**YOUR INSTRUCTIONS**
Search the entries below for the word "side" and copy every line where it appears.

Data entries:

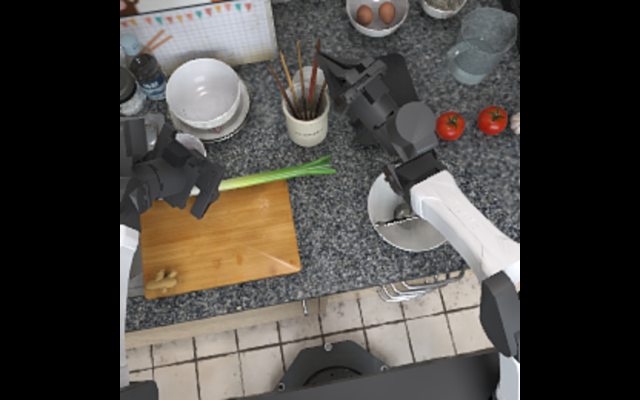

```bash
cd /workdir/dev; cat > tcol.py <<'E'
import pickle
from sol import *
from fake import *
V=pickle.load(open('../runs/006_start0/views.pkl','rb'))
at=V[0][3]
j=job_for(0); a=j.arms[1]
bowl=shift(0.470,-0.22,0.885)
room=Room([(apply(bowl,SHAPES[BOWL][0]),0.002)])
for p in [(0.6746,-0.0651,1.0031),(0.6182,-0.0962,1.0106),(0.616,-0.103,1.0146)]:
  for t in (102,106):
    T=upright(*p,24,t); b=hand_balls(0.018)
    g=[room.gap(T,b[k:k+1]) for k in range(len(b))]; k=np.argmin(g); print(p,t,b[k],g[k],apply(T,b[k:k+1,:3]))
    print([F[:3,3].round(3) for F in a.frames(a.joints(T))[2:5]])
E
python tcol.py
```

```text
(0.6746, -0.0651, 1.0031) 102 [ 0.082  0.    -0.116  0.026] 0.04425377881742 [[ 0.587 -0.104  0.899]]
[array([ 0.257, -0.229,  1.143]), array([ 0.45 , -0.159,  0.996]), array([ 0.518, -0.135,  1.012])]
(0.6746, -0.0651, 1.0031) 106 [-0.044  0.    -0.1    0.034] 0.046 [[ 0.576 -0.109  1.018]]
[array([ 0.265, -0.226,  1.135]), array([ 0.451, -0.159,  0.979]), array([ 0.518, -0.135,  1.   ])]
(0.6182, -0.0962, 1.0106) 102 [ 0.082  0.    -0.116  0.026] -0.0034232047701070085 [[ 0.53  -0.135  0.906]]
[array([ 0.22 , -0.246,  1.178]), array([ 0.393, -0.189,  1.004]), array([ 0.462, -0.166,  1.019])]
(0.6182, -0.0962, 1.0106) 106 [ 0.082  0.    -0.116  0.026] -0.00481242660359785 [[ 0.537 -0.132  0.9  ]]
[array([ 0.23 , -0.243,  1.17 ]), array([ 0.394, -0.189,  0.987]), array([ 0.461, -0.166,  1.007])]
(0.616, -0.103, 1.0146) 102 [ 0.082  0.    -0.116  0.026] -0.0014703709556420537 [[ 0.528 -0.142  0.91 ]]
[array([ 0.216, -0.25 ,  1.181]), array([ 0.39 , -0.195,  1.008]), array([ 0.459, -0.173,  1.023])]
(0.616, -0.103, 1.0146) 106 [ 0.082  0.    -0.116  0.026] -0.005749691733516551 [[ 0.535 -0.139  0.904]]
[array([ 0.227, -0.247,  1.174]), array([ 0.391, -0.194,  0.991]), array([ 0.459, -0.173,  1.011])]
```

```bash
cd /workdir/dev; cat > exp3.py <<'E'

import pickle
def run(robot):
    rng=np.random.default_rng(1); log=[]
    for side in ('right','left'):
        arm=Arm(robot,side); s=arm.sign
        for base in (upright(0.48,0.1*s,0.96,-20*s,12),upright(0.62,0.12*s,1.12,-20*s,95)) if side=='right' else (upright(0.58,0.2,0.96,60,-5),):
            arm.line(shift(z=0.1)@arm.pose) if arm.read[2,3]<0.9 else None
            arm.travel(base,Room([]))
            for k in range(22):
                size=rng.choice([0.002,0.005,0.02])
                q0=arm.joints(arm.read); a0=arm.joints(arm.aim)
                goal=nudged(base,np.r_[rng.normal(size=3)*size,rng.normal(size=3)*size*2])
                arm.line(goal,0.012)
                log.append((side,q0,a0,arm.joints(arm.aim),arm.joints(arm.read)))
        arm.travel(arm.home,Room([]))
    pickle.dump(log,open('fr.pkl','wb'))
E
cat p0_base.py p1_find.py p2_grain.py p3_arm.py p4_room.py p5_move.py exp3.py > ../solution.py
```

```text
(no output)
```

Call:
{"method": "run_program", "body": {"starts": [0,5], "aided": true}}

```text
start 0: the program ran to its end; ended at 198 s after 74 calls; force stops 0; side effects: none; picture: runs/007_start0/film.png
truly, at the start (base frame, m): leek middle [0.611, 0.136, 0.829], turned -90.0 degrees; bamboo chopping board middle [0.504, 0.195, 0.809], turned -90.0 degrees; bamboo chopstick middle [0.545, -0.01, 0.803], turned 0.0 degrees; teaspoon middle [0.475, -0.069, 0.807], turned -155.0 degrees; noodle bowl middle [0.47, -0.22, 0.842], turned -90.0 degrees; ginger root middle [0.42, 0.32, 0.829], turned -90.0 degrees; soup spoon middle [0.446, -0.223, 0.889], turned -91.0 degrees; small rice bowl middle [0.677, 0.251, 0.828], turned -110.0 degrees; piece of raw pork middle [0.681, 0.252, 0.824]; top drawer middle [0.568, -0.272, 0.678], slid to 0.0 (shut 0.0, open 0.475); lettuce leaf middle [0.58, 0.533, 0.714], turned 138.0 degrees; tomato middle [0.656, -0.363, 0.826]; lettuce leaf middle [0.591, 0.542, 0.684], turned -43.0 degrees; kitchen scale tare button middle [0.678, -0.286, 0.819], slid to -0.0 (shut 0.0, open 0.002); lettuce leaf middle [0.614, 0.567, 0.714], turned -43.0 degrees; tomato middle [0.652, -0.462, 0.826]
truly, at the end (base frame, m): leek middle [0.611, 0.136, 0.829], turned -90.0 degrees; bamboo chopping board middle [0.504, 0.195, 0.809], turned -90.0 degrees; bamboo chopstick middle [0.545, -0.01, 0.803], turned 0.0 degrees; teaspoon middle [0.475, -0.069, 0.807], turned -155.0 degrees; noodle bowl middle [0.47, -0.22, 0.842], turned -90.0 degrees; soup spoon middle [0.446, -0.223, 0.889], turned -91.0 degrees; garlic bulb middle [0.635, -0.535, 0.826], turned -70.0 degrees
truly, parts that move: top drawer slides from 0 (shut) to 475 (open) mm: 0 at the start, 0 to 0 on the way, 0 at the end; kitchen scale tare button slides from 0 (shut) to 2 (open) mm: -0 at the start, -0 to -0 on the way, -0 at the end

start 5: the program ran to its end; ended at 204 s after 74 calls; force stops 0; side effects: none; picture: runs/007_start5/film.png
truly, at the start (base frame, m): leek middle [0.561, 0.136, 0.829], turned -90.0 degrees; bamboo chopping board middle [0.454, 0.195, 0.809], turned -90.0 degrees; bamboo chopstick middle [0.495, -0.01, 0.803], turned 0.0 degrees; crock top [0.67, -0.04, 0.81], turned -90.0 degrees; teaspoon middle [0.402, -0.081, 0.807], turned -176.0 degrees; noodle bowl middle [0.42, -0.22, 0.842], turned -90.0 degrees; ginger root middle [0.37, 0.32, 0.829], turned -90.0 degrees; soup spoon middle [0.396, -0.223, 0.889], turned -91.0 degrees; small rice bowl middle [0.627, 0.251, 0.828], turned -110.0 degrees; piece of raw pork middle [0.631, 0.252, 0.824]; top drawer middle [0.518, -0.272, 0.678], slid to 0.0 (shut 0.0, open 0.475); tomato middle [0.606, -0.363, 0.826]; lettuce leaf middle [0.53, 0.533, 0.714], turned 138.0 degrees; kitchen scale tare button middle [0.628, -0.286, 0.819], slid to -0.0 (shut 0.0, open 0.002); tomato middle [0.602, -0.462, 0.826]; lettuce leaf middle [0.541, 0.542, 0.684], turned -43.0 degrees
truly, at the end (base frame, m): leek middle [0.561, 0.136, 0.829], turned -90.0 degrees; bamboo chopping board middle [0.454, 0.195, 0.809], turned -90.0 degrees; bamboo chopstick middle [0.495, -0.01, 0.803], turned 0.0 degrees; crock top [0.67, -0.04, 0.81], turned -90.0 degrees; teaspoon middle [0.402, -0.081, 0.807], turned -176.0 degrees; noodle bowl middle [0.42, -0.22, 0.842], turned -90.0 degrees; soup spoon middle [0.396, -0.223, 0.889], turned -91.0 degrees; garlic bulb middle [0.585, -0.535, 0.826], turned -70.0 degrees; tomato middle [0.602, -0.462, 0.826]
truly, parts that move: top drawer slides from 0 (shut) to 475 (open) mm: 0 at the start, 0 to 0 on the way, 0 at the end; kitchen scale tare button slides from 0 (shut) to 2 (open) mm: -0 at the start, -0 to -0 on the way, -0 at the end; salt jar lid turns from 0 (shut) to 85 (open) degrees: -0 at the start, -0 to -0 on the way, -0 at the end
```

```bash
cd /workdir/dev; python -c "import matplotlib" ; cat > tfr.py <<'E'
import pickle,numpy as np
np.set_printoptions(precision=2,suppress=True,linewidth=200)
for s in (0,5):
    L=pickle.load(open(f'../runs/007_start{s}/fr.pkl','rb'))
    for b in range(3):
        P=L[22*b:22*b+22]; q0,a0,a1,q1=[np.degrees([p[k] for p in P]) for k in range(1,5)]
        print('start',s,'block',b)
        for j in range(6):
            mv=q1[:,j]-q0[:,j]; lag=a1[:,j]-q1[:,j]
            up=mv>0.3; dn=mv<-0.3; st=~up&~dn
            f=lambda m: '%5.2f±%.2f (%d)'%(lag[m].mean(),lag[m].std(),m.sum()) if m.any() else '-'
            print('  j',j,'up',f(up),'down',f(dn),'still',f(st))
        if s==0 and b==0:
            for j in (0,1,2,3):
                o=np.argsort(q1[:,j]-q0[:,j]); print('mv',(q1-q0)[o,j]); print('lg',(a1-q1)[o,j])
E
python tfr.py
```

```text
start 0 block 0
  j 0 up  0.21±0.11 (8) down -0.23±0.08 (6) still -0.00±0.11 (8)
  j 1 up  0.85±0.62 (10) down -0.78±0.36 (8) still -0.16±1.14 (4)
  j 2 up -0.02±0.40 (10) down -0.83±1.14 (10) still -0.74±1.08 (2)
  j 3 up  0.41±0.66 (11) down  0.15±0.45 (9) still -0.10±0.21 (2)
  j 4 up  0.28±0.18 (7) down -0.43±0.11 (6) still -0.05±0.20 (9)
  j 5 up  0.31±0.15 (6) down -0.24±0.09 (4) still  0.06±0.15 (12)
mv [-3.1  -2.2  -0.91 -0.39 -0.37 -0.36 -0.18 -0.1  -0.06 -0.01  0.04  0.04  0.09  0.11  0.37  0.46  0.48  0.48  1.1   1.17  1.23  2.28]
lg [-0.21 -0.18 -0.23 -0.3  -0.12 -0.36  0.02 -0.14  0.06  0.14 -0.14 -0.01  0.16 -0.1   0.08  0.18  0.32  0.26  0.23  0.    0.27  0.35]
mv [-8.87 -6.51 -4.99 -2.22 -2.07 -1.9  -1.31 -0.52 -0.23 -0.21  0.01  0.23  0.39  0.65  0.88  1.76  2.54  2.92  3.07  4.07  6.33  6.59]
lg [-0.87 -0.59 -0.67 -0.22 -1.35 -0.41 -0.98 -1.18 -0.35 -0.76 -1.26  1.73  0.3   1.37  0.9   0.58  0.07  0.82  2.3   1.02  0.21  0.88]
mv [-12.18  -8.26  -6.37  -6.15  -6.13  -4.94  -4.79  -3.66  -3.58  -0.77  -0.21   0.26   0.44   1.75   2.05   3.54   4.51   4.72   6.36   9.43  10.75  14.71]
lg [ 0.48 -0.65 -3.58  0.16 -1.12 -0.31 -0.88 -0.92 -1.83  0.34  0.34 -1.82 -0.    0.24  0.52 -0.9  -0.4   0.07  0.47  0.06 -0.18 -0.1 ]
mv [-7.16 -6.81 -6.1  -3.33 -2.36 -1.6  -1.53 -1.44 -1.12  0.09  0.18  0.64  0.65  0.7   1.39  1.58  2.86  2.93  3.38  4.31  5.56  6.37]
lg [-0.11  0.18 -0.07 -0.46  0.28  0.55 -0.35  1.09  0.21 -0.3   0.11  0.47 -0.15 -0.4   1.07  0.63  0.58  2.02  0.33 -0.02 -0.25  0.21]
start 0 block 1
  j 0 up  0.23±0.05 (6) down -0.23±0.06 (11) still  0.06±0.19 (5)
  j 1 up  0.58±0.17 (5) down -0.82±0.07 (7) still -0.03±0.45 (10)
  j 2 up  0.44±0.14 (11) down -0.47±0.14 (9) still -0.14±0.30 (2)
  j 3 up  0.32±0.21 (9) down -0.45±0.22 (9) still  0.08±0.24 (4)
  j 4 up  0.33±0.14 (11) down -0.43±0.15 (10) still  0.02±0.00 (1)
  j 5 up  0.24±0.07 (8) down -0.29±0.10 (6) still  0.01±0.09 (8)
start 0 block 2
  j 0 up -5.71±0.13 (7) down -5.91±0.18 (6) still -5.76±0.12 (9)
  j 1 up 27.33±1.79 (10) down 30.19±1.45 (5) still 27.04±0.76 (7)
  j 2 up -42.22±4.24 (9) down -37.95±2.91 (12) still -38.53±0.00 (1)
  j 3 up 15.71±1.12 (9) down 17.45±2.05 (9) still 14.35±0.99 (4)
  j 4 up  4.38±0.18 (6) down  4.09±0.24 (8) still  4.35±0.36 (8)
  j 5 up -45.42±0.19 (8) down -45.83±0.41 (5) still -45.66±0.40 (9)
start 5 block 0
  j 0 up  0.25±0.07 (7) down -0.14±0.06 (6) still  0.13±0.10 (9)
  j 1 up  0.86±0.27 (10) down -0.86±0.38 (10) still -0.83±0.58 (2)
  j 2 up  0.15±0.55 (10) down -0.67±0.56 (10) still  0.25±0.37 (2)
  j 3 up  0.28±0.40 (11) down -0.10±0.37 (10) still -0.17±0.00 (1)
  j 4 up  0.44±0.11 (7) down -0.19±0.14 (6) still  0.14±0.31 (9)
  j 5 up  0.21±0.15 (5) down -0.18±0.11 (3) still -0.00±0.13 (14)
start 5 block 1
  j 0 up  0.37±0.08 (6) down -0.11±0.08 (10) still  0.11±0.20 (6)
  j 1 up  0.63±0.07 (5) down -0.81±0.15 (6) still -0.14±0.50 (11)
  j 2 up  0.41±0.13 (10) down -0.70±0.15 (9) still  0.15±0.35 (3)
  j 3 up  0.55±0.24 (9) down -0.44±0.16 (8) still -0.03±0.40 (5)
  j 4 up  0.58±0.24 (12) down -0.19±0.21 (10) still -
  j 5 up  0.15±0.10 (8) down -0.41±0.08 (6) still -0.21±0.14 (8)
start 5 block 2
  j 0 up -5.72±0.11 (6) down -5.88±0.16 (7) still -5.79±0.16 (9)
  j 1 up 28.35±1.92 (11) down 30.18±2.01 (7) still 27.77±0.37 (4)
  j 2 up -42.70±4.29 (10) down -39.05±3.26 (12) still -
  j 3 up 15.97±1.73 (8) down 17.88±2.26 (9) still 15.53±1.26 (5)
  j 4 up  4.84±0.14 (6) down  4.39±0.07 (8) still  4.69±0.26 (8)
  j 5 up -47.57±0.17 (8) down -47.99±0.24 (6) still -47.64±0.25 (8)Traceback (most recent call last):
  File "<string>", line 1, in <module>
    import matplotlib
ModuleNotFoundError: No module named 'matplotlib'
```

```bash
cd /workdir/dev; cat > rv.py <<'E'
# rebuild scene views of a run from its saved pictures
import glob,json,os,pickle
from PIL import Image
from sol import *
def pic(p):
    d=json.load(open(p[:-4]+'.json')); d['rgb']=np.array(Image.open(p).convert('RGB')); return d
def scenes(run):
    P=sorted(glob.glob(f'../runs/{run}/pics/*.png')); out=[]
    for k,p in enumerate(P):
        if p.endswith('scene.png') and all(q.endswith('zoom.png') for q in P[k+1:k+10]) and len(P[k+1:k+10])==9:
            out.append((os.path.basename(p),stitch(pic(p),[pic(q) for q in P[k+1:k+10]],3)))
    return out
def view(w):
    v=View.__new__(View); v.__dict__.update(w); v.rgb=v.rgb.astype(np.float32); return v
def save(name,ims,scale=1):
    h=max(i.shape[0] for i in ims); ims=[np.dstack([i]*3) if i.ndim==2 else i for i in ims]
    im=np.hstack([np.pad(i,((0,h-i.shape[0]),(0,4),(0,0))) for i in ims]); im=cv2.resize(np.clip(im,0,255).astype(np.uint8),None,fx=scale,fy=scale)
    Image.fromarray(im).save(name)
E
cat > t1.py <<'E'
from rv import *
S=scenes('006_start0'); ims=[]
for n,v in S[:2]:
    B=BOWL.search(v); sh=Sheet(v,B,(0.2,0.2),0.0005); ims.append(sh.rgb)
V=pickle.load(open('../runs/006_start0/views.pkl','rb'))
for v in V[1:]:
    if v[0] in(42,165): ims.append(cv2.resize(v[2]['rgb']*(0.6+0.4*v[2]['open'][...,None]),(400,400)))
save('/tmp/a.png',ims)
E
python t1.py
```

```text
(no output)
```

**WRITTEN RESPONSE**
    for side in ('right','left'):
        arm=Arm(robot,side); s=arm.sign
        for base in (upright(0.48,0.1*s,0.96,-20*s,12),upright(0.62,0.12*s,1.12,-20*s,95)) if side=='right' else (upright(0.58,0.2,0.96,60,-5),):
                log.append((side,q0,a0,arm.joints(arm.aim),arm.joints(arm.read)))
start 0: the program ran to its end; ended at 198 s after 74 calls; force stops 0; side effects: none; picture: runs/007_start0/film.png
start 5: the program ran to its end; ended at 204 s after 74 calls; force stops 0; side effects: none; picture: runs/007_start5/film.png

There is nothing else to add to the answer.